18 helpful golf tips presented by your favorite golf shrink

18 helpful golf tips presented by your favorite golf shrink

By Charlie Blanchard

Today I will add to the countless number of golf tips that have been offered through the ages. The theme is “if you want to reduce your handicap, listen to your shrink”. In this case, your intrepid Dr. Golf is your shrink. Eighteen is a good number in golf, so these are concise.

Book a golf lesson with a PGA Pro from time to time. Ask your pro to watch and film both your swing and your putting to give you honest and helpful feedback and suggestions.

Carry several new golf gloves in your bag. When a glove becomes soggy, let it dry and put on a new, dry one so your hands don’t slip. Discover sales and buy in bulk.
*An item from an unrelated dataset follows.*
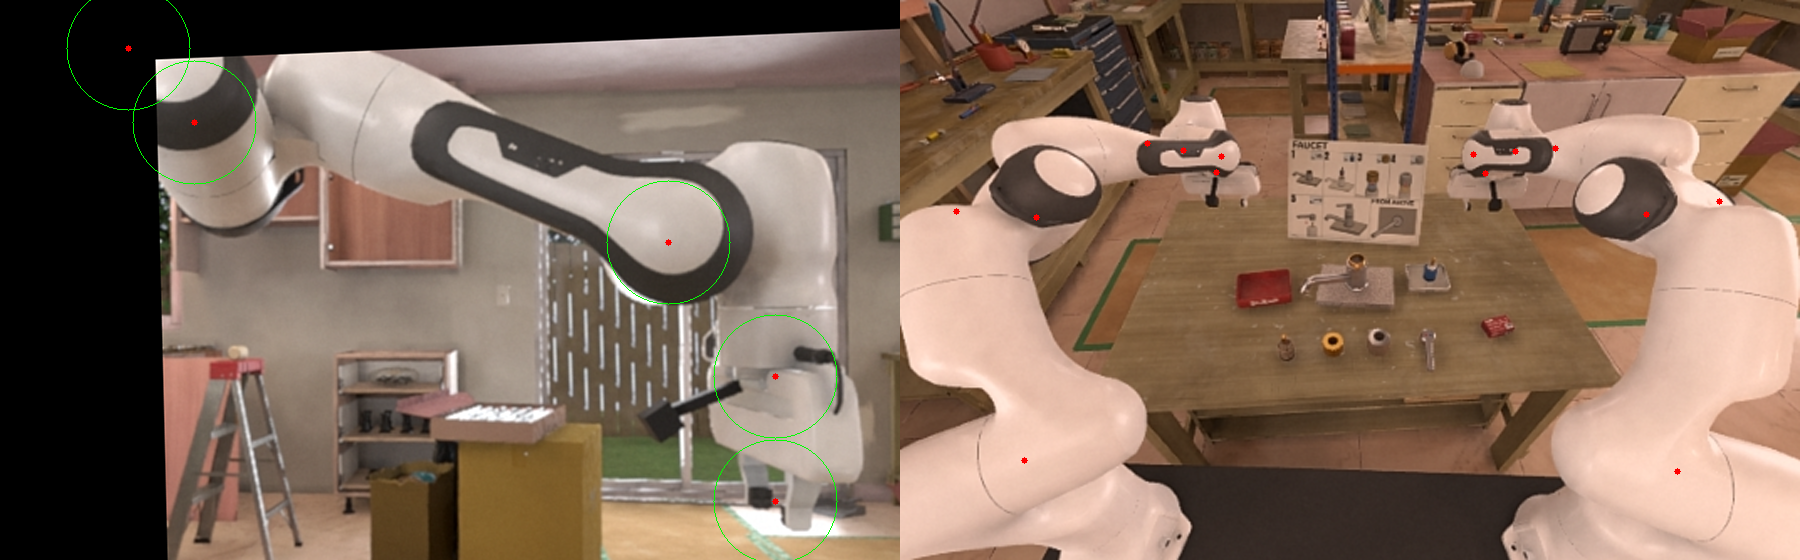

Use a chalk line and chalk line to practice. For those tricky 4-8 foot putts, you need your eyes directly over the ball and the putter back and through.

Have your eyes checked every 24 to 36 months by an optometrist or ophthalmologist, especially if you’re over 45. As you age, eyesight often becomes problematic. If Ben Hogan’s aging eyes had been better, it’s unclear how many majors he would have won.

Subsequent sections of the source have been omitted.